優駿(上)、優駿(下)

馬よりもむしろ競走馬に魅せられた人たちの欲望が渦巻いたお話です。章毎に主要な登場人物が入れ替わりますが、最初に出てきた馬や牧場の青年を中心に話が進むかと思ったら、途中かなり放置されてびっくり。特に馬は登場人物をつなぐかぎですが、馬自体は1/3ぐらいしか出てこないので、馬好きの自分にとっては少し残念。周囲の人間のどろどろ話に結構ページを使っていて、別に競馬の話にしなくてもなあ、と思ったり。ただ、そうはいっても最後はきれいにまとまってはいます。
いきなり不満ばっかりでしたが、主役の馬(オラシオン)とオラシオン主戦ジョッキーのかつてのお手馬(ミラクルバード)の皐月賞のシーンはハラハラドキドキでした。ミラクルバードの皐月賞は衝撃でした。個人的にはミラクルバードの方が好きです(馬主含め)。
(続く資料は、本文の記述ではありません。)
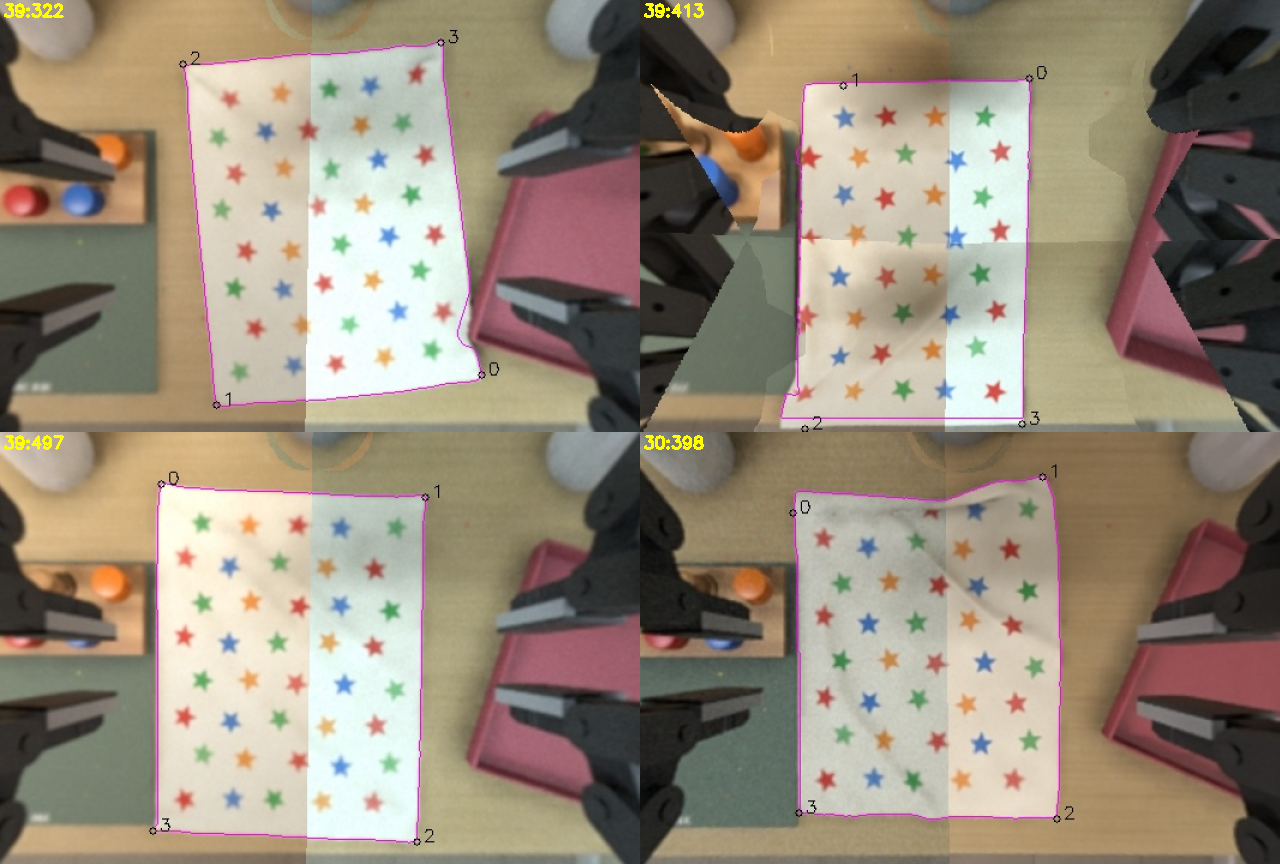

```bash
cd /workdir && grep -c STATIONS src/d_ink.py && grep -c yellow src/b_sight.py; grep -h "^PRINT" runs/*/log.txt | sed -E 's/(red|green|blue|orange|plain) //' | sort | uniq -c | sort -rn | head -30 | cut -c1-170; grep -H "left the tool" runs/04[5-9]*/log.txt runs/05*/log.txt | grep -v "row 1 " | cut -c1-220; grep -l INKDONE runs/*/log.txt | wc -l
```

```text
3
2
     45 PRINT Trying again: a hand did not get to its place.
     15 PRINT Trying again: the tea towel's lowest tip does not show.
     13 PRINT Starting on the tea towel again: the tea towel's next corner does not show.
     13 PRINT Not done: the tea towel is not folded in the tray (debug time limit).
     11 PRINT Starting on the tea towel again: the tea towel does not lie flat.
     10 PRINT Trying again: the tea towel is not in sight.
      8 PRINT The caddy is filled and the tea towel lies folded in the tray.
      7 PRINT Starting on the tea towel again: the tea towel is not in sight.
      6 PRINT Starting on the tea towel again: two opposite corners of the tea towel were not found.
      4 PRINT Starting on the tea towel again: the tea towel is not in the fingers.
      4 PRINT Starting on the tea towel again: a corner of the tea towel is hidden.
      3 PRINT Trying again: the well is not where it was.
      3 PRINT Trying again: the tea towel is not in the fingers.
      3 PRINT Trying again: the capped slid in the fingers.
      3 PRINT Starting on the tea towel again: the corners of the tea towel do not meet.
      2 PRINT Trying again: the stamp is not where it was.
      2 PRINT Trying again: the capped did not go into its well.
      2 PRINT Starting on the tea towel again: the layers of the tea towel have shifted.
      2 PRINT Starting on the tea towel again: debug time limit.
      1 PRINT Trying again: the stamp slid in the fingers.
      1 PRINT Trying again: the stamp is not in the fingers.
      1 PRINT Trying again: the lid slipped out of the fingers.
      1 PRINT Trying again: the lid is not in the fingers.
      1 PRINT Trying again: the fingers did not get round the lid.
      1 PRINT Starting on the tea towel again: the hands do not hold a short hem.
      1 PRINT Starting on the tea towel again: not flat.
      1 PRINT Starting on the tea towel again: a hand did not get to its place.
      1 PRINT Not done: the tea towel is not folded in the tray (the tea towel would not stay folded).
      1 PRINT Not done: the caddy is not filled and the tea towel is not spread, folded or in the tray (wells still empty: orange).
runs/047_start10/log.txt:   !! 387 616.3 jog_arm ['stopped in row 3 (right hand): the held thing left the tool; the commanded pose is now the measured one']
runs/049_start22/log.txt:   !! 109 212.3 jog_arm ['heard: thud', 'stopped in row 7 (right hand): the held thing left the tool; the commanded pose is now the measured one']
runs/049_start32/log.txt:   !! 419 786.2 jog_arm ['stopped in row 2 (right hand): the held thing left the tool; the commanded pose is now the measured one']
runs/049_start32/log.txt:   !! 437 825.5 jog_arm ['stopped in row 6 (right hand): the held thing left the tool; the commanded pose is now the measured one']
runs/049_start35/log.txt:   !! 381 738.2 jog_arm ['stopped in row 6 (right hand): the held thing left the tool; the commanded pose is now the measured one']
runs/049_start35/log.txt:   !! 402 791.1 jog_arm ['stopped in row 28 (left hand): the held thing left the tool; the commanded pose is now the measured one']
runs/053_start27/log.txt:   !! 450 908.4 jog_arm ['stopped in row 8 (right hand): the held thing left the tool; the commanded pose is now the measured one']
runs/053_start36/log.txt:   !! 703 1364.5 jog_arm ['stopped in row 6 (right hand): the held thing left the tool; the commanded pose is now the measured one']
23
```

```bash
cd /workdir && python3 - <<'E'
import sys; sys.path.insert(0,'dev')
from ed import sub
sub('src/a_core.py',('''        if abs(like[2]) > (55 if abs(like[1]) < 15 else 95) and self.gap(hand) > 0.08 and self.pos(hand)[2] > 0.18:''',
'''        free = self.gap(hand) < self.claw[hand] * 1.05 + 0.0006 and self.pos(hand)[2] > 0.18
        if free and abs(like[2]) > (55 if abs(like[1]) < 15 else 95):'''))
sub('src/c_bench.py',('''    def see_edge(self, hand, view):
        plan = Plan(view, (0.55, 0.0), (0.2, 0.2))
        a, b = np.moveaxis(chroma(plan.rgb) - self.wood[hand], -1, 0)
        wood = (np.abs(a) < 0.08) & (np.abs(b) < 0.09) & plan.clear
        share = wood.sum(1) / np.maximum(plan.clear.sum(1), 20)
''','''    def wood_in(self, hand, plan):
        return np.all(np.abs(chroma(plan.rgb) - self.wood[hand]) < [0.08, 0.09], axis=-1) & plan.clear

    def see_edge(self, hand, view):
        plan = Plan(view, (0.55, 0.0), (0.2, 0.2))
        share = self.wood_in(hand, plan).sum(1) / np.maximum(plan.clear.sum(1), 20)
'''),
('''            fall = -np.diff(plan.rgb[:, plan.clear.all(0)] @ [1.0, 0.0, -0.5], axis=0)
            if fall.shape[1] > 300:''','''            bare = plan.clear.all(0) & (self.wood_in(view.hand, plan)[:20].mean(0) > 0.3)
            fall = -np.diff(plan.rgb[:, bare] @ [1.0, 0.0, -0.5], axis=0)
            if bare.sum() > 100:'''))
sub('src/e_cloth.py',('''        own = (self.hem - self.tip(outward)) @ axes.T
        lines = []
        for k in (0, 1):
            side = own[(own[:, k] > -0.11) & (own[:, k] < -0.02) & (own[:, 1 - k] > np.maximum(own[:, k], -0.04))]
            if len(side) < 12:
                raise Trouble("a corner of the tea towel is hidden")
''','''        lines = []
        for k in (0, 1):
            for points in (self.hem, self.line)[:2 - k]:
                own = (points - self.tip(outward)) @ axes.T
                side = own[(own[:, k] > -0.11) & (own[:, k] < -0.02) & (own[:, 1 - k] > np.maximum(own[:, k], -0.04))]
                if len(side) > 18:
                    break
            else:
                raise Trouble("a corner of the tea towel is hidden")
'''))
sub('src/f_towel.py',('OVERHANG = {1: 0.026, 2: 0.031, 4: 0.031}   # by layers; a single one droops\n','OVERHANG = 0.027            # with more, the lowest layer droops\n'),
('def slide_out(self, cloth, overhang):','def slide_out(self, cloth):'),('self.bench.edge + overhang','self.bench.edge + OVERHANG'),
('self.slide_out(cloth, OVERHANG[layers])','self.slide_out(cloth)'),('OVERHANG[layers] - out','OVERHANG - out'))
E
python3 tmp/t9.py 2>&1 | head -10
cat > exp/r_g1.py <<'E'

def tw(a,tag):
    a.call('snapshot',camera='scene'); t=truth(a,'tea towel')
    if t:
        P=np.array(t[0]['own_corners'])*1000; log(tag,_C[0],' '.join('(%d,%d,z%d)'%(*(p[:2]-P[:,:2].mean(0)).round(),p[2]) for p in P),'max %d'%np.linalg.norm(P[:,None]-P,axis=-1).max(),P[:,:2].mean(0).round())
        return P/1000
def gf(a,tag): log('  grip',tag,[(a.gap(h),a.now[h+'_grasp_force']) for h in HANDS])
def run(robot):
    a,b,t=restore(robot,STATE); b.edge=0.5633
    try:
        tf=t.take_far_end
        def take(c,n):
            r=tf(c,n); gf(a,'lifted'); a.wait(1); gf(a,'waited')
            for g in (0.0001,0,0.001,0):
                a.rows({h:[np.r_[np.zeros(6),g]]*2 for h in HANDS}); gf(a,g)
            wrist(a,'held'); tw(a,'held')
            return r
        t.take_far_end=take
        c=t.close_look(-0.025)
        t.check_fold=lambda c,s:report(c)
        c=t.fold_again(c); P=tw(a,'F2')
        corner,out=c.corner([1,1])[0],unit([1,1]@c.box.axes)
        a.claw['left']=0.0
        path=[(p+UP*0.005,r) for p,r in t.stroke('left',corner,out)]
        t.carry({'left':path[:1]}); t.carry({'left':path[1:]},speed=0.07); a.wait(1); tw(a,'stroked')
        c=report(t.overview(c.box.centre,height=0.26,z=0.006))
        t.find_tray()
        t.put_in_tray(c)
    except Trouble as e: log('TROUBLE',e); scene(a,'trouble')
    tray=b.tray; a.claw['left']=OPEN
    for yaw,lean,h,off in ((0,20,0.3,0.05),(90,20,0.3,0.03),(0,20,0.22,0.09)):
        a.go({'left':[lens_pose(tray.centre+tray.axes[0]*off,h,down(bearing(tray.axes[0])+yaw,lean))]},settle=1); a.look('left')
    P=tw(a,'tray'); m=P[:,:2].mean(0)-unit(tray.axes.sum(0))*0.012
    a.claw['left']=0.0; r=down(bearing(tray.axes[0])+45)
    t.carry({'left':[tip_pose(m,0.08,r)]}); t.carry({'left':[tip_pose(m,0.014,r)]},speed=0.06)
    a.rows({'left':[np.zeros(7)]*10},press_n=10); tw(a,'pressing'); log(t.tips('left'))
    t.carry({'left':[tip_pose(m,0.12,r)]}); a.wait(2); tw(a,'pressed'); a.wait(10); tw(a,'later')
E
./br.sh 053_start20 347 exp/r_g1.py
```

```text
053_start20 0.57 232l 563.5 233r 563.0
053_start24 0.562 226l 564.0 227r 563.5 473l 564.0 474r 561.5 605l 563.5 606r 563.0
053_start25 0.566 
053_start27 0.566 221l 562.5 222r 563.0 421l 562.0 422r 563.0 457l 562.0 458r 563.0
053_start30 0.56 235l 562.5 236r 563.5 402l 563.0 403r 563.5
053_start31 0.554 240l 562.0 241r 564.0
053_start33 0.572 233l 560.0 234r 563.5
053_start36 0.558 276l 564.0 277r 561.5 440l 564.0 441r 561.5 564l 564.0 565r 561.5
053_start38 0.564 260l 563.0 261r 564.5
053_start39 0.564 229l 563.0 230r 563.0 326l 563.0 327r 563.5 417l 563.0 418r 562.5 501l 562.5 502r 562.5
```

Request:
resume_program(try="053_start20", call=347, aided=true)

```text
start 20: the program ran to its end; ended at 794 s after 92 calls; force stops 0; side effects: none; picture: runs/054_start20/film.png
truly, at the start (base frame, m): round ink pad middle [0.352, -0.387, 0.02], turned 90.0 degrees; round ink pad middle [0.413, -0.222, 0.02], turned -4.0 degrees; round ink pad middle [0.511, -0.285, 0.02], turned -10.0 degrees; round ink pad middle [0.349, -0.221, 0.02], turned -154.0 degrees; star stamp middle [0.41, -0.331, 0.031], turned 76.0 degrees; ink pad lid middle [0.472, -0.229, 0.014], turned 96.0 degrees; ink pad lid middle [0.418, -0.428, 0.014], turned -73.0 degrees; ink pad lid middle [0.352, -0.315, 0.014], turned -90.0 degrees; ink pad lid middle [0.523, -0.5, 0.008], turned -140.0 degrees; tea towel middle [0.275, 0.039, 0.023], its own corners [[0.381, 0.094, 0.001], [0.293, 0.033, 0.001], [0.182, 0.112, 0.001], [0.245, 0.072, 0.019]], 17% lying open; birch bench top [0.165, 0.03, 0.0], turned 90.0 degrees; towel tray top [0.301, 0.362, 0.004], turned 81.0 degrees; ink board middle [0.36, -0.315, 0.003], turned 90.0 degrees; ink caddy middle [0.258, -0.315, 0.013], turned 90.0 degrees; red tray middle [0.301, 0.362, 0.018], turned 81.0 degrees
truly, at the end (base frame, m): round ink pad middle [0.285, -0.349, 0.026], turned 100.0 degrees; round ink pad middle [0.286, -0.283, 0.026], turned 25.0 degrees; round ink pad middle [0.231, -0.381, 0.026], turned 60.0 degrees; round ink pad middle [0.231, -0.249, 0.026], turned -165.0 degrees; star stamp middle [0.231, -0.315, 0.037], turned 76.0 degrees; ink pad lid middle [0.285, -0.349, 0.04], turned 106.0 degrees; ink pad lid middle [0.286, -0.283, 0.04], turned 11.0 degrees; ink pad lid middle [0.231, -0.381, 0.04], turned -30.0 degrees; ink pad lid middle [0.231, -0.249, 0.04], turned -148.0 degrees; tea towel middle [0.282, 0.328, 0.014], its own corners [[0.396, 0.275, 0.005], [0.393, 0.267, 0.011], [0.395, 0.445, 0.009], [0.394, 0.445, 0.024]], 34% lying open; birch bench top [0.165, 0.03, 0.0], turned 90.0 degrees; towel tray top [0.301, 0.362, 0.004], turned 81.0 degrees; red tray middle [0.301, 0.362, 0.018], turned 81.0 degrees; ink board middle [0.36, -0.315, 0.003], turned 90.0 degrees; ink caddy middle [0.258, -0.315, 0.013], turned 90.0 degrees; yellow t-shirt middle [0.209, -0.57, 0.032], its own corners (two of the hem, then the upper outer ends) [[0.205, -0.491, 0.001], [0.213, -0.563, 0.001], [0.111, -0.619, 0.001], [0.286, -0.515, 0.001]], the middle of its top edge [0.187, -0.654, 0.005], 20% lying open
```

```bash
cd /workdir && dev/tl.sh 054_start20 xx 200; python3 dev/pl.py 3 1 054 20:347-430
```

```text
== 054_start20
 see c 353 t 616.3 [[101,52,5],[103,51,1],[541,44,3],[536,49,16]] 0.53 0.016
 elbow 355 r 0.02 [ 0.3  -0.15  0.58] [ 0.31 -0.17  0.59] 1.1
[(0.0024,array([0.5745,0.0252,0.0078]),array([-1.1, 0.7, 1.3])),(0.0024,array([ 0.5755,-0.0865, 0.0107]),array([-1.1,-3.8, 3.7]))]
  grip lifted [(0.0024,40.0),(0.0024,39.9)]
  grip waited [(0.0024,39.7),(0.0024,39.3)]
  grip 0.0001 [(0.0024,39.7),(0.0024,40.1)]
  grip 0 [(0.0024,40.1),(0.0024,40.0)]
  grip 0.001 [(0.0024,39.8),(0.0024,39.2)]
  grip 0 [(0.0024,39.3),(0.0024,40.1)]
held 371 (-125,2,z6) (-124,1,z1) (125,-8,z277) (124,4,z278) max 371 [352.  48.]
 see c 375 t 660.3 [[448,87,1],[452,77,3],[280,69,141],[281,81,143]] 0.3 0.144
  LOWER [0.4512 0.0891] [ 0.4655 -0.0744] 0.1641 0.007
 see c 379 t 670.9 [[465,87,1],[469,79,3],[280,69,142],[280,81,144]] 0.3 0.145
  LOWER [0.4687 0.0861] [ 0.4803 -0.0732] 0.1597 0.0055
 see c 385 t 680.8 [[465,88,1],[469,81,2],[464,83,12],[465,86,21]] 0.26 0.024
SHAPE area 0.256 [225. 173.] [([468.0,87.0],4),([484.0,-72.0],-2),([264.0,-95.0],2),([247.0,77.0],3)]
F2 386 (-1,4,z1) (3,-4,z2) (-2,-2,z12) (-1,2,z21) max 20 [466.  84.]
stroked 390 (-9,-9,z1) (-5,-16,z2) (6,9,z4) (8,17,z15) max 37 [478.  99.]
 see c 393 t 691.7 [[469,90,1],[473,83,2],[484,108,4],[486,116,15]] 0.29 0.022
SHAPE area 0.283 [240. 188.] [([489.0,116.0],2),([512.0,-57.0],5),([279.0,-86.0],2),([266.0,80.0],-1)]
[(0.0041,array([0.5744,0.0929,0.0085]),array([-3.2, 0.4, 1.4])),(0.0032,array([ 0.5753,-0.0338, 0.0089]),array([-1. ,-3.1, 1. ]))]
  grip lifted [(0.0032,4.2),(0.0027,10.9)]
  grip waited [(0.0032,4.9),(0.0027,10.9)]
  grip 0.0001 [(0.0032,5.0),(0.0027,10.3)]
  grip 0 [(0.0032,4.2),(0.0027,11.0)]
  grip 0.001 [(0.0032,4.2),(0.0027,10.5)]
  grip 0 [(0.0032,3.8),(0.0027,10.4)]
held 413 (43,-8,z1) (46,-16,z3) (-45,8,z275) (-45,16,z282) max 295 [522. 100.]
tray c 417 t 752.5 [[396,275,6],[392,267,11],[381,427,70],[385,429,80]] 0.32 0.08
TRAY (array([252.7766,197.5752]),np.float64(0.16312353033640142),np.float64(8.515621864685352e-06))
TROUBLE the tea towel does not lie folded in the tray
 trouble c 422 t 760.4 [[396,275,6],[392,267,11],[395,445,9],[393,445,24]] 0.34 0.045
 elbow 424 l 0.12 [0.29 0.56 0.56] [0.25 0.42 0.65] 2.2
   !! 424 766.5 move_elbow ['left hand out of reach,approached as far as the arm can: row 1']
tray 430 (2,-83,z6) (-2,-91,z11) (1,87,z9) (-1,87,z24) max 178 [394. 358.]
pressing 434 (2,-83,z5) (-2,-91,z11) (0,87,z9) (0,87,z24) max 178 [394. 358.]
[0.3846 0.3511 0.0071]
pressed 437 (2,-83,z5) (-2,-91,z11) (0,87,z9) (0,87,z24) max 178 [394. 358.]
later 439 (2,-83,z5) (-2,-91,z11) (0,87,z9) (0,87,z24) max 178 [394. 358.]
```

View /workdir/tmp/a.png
それ以外もサラブレッドの3大始祖などきちんと調べている点は好感がもてます。


最後に好きな文章を引用します。

生き物はみなそれぞれに美しい。だが人為的に作り出されてきた生き物だけが持つ不思議な美しさというものが確かにある。サラブレッドの美しさが、その底に、ある哀しみに似たものをたたえているのは、他のいかなる生き物よりも過酷な人智による淘汰と、その人智だけでは到底知ることのできない生命の法則との対立によって生み出されてきたからなのだ。